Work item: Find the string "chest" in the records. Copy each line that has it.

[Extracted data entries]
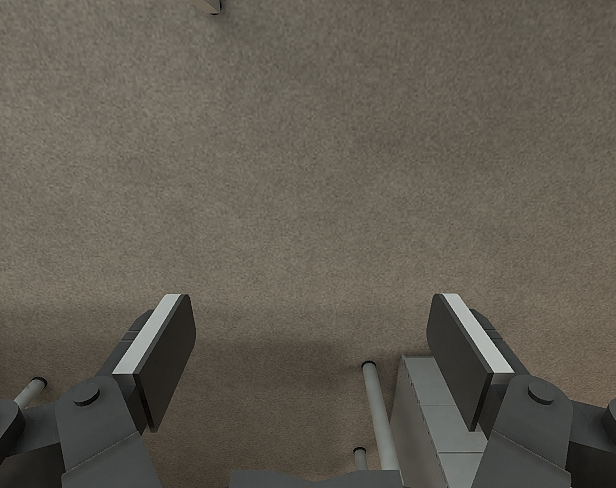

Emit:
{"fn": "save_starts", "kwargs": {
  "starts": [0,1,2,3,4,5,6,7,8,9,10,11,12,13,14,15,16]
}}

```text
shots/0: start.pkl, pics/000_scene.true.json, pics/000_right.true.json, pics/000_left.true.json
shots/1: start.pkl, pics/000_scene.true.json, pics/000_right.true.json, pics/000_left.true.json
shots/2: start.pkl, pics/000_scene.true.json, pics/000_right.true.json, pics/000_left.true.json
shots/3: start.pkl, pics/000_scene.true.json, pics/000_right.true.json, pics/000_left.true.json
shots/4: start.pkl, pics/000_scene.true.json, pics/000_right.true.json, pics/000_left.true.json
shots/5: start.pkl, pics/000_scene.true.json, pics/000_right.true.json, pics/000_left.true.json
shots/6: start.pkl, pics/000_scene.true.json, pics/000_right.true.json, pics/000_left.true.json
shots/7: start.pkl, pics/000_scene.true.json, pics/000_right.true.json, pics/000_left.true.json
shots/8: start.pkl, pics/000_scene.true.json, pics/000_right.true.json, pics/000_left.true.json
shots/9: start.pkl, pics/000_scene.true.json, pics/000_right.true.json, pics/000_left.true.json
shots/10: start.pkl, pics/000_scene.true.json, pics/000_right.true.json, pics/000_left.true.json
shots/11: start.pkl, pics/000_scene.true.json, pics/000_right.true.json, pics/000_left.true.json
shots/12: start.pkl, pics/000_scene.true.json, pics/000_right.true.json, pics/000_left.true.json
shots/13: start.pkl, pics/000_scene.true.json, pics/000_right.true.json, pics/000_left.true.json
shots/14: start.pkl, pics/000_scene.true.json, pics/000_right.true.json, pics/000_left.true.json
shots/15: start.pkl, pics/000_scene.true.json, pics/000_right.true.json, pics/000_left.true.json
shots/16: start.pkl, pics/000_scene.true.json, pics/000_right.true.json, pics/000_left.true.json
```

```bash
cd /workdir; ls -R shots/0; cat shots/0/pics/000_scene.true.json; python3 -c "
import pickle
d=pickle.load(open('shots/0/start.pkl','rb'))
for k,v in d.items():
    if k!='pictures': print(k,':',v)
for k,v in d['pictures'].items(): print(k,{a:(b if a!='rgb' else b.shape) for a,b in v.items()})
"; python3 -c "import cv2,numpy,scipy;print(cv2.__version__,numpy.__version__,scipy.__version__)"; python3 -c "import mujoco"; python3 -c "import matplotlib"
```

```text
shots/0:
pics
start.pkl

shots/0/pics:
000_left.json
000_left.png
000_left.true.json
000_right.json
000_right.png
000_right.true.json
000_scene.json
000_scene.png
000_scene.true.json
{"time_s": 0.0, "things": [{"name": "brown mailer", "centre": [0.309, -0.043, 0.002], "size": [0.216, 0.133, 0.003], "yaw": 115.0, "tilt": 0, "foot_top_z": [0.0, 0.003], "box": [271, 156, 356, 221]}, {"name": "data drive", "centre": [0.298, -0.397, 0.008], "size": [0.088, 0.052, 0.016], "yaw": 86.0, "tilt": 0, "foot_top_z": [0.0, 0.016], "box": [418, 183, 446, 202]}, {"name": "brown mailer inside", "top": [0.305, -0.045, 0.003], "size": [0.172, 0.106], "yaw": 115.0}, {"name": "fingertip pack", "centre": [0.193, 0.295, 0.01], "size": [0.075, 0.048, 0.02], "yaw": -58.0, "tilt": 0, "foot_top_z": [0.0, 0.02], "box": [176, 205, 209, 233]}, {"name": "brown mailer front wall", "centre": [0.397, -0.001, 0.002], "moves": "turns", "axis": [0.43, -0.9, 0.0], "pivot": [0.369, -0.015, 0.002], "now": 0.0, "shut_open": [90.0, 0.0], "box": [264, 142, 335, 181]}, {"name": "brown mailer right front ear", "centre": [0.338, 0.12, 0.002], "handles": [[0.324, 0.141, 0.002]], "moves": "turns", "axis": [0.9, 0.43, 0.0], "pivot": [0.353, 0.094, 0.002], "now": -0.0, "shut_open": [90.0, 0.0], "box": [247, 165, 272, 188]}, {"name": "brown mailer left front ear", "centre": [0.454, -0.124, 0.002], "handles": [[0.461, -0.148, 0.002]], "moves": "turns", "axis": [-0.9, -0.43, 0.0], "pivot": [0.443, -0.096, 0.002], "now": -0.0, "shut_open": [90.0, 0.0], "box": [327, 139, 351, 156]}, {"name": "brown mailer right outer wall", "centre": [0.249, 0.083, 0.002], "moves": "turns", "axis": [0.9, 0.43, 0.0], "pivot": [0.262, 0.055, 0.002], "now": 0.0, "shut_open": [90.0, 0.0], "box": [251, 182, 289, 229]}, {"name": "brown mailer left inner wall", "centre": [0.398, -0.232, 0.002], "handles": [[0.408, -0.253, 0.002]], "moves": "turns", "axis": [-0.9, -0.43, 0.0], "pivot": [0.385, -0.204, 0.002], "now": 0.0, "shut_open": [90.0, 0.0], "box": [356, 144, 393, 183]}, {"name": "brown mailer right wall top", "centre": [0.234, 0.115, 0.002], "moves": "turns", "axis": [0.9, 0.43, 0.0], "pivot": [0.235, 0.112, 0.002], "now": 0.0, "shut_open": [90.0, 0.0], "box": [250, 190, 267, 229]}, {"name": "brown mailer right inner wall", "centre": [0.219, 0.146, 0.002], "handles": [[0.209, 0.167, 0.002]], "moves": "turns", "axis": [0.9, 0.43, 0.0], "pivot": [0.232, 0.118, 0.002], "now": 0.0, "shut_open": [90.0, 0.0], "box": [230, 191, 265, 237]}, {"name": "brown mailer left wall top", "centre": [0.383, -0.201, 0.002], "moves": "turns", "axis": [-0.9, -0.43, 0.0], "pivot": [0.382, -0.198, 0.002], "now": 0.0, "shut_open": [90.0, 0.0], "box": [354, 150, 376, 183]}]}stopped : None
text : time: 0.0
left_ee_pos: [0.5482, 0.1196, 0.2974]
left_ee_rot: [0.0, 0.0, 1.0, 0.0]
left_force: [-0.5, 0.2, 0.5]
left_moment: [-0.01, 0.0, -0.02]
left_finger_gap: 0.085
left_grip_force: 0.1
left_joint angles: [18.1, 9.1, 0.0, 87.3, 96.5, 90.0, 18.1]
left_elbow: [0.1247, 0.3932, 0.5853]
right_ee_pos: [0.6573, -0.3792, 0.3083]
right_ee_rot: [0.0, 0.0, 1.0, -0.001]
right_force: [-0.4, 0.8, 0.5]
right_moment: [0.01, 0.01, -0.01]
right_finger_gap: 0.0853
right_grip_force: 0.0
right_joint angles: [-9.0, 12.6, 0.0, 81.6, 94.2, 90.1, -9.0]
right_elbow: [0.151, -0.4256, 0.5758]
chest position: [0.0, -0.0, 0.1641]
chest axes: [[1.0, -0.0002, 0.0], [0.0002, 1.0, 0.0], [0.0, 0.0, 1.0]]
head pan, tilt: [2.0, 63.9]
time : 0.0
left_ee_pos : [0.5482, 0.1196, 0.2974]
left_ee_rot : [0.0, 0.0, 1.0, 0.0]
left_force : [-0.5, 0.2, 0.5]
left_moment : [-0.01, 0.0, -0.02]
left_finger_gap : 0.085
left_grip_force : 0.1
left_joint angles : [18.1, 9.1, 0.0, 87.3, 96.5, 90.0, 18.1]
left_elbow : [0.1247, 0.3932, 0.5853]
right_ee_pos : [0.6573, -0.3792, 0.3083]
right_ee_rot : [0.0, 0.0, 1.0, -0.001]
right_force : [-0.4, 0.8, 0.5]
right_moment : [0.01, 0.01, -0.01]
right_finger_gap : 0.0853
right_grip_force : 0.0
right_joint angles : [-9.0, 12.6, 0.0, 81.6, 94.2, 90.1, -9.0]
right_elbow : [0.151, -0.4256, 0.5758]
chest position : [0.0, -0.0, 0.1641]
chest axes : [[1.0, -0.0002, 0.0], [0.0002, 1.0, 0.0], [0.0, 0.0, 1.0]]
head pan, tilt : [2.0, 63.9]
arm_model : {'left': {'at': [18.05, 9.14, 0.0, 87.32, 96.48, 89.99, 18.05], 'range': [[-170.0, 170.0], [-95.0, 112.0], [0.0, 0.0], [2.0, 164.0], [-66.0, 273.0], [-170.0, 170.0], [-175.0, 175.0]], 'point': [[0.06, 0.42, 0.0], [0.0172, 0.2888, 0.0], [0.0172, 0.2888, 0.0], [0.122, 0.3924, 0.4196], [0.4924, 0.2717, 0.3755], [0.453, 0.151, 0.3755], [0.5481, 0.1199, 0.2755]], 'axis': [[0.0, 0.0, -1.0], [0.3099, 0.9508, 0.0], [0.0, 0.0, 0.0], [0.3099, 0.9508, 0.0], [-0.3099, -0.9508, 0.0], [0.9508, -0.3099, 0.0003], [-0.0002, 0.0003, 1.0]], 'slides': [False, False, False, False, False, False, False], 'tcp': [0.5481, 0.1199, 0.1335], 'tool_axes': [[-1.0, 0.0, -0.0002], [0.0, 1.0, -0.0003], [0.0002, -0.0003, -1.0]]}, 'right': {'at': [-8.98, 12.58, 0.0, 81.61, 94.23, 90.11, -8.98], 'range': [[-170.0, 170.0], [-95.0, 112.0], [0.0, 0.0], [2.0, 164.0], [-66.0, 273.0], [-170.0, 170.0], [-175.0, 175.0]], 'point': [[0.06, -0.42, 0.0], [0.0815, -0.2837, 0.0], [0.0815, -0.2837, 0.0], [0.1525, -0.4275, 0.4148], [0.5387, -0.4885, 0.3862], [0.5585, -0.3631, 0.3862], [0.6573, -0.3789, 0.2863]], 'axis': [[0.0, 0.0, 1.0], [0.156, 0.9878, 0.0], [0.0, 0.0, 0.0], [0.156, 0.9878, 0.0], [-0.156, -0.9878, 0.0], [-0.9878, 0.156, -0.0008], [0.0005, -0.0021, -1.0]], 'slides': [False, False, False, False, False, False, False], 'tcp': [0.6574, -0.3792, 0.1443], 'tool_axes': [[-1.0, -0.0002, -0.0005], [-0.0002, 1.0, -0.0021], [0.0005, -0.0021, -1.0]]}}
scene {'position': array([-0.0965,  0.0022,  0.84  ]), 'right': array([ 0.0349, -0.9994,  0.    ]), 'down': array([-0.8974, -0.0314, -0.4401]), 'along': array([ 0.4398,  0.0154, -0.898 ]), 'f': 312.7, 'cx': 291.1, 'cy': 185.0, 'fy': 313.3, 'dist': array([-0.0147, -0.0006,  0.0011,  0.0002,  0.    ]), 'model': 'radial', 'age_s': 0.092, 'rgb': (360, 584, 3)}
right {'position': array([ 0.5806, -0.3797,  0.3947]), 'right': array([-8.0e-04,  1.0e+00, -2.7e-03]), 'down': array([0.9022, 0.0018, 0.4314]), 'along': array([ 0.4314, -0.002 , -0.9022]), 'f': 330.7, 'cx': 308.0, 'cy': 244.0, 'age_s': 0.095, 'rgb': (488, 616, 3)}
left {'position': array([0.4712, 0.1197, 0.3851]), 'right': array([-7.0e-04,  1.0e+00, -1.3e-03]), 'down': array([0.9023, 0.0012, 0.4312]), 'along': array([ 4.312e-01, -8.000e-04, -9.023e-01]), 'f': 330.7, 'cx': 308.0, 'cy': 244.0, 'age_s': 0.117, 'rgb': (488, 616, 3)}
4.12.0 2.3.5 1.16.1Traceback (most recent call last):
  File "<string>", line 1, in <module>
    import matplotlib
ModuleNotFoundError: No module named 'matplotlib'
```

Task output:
chest position: [0.0, -0.0, 0.1641]
chest axes: [[1.0, -0.0002, 0.0], [0.0002, 1.0, 0.0], [0.0, 0.0, 1.0]]
chest position : [0.0, -0.0, 0.1641]
chest axes : [[1.0, -0.0002, 0.0], [0.0002, 1.0, 0.0], [0.0, 0.0, 1.0]]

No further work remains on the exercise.